Mentoring program sounds like a win-win
Published 9:47 pm Wednesday, March 6, 2013
A couple of weeks ago, I wrote in this space about the Friends of the Library and the work the organization is doing for the Lincoln County Library.
While the Friends are certainly doing their part to maintain our jewel of a public library and encourage involvement with books and reading, another new group has been formed to help bolster local children’s reading skills and, hopefully, instill a lifelong positive relationship with the written word that some day may bear fruit in more Friends members down the line.
Under the management of the Barbara Bush Foundation for Family Literacy, Teen Trendsetters Reading Mentors has established a local program to help children at Mamie Martin Elementary School.
The effort was announced at a kickoff meeting last Thursday attended by Teecy Matthews, national director of Teen Trendsetters.
Funding for the Brookhaven program comes through the generosity of local donor Marlene Cupit. Bringing the program here was the brainchild of another local resident, Mississippi State University student Laura Lee Lewis.
Both Cupit and Lewis are to be commended for spearheading the plan.
Mississippi Scholars participants from Brookhaven High School will be utilized as mentors for the younger students. Community service is one part of the Mississippi Scholars participants, and what better way to do that than through mentoring upcoming students? The pairing sounds like a win-win for elementary students and high school students alike.
Mississippi has repeatedly been listed at or near the bottom of surveys on literacy rates, and a correlation can easily be made between poor reading ability and high dropout rates. The teen mentoring program should go a long way toward combating both problems.
By joining high school students with elementary school children, the plan gives the older kids a strong motivation to stay in school while they, at the same time serve as positive role models for the younger children.
Teen Trendsetters works with second and third graders who are selected for the program because they have been identified as having fallen behind in their reading levels.
Teen mentors give the younger children one-on-one reading help for an hour a week during the school year. The elementary school children also receive free books to take home.
The mentors receive training that will not only enable them to teach their young protégés but also to become leaders. The mentors are given teaching outlines for 10 lessons that include vocabulary, fluency and comprehension. A Teen Trensdsetters press packet states that elementary school participants have experienced an average of a year of growth in reading skills through participation.
The older students gain too. “By teaching reading, the teens themselves fall in love with reading,” the press release further states.

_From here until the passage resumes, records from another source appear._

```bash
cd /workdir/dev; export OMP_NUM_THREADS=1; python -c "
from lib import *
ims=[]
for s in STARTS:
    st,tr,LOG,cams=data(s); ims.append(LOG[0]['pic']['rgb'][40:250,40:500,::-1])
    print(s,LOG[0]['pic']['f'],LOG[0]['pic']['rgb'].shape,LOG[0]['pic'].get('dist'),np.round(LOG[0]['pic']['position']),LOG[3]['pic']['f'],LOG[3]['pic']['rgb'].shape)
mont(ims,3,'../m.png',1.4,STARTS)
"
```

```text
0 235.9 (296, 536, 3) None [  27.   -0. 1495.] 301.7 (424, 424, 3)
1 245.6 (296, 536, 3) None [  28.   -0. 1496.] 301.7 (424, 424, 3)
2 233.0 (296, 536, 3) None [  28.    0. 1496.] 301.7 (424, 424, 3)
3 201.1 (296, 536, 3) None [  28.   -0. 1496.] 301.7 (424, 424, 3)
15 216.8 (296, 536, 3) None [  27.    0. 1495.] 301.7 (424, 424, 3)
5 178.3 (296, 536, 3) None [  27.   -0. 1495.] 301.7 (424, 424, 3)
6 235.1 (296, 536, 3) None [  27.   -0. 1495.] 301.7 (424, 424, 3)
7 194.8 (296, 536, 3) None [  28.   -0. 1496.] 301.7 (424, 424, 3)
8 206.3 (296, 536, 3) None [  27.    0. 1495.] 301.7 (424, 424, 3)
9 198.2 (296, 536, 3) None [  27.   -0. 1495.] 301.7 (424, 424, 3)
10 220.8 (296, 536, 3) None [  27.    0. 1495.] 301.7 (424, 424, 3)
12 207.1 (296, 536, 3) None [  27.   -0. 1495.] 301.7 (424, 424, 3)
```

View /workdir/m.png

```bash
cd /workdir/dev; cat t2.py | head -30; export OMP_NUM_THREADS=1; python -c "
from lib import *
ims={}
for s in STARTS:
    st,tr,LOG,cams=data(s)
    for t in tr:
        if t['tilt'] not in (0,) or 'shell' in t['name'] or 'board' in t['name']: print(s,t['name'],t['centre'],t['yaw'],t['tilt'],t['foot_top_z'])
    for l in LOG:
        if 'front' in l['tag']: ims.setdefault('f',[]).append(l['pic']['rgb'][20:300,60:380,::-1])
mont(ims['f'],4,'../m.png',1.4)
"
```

What could be better?
Brookhaven’s program is the first Teen Trendsetters effort in Mississippi, though the organization has been in existence for 13 years since its funding in Florida.
While having teens teach and lead their younger peers reading skills is a great idea, I’d also like to suggest that local civic clubs and church groups also seek ways to become involved in helping mentor our children, if they haven’t already done so.
In two of my previous hometowns, I was fortunate to have been involved in reading mentoring programs through a local Kiwanis Club, and I’m sure there are similar opportunities here for groups to help out.
An investment of time in our future citizens will repay us many times over.